Thanks Charles, I tried the file copying for now and it works. The script is small for now so I can change my variables to lower-case, but how will that be helpful? How can I "ignore all-caps variables entirely"? Thank you!
Inside your while loop (before the printf), [[ $item =~ ^[[:upper:]]*= ]] && continue is one way to skip any variable with an all-uppercase name, and thus ensure that you're only transmitting variables inside the namespace POSIX reserves for application use.
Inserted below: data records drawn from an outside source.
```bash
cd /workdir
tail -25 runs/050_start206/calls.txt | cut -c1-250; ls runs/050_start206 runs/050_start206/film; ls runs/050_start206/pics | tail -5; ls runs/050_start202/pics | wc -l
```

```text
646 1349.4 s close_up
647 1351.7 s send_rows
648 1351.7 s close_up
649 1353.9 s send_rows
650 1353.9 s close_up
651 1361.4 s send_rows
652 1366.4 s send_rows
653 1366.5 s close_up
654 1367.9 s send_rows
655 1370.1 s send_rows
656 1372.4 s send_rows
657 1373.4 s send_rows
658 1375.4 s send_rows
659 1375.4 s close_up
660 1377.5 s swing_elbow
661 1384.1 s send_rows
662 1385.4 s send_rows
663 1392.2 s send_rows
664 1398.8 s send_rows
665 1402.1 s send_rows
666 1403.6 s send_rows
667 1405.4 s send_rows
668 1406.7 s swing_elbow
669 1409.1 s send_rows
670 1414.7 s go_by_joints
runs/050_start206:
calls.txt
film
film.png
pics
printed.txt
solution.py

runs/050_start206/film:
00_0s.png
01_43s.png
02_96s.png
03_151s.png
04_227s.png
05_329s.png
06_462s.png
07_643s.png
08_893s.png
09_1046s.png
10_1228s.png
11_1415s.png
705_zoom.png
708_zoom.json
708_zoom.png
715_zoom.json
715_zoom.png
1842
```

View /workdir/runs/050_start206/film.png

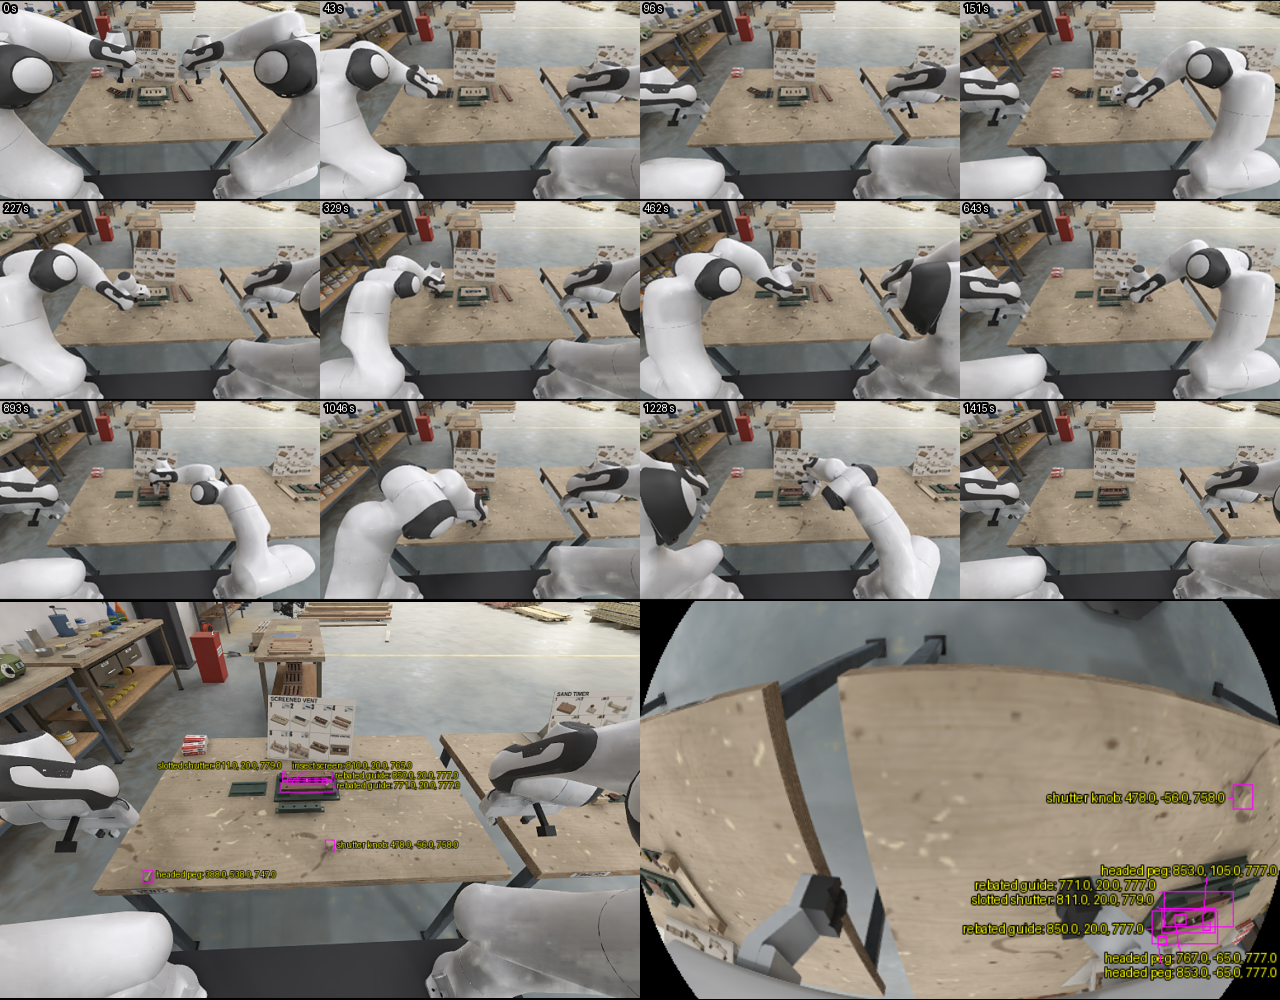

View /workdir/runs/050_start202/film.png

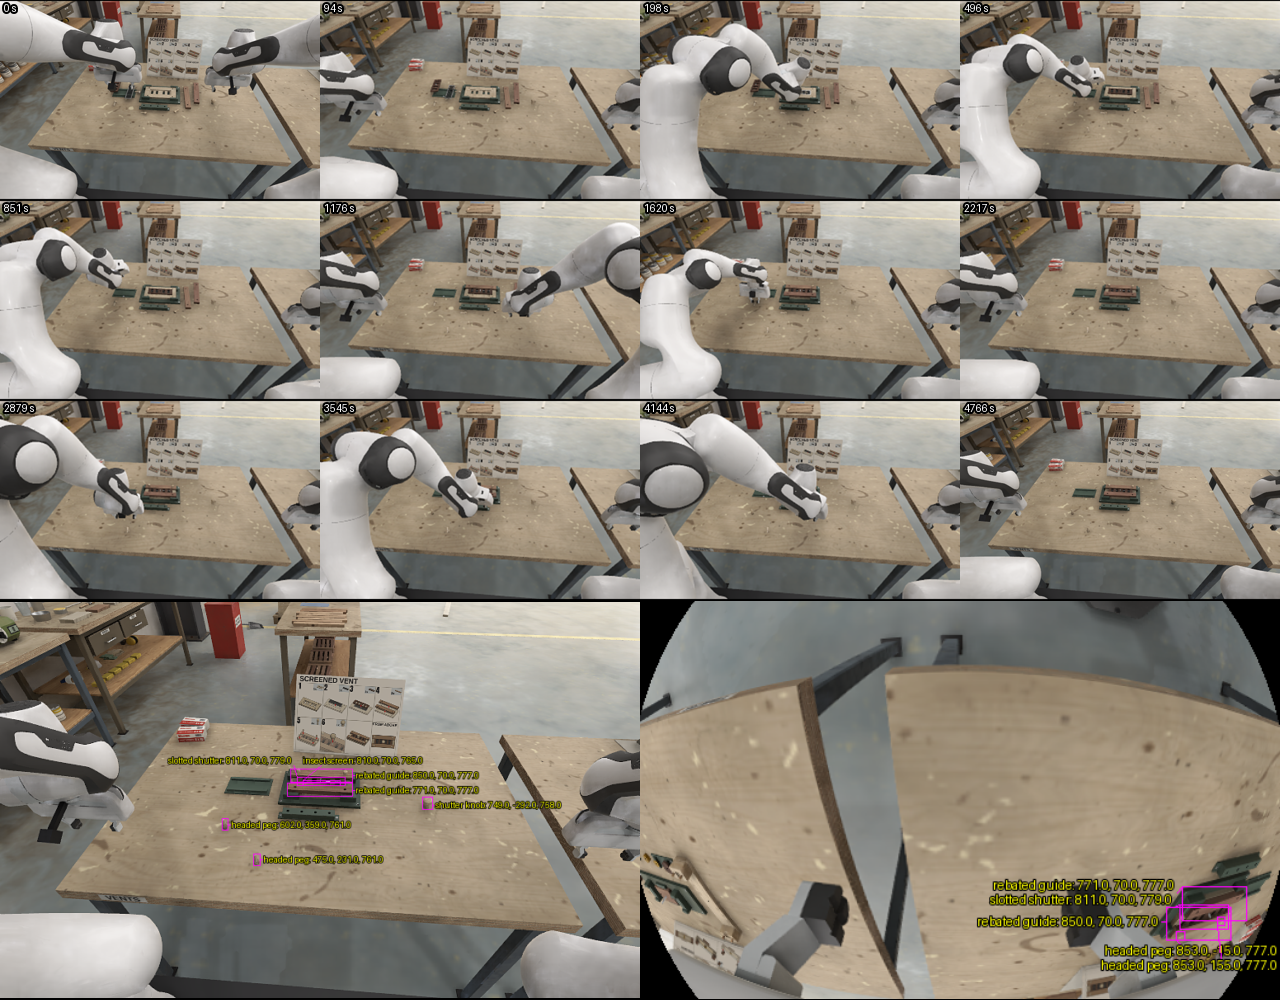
The advantage here is that anything like LD_PRELOAD, LD_LIBRARY_PATH, LC_LOCALE, etc that isn't part of your script but is local system-level configuration gets ignored; likewise, keeps you safe even if someone does flag a shell variable (BASHOPTS, etc) for export.
0

This method works using GNU bash, version 5.1.4(1)-release (x86_64-pc-linux-gnu)

#!/bin/bash
#################################################################################

source $CONF_FILE

#settings.conf contains OS_NAME="Caine Linux"
CONF_FILE="/tmp/settings.conf"
special_file='!abc123'
OS_NAME='my_server'
    
display_os_name() 
{
    echo "My OS is:" $OS_NAME
}

ssh -tt -q user@host << EOT
    
    CONF_FILE=$CONF_FILE
    special_file=$\\special_file
    OS_NAME=$OS_NAME
    $(typeset -f display_os_name)
    display_os_name

EOT
#################################################################################

1 Comment

typset appears to be a typo -- should be typeset or declare.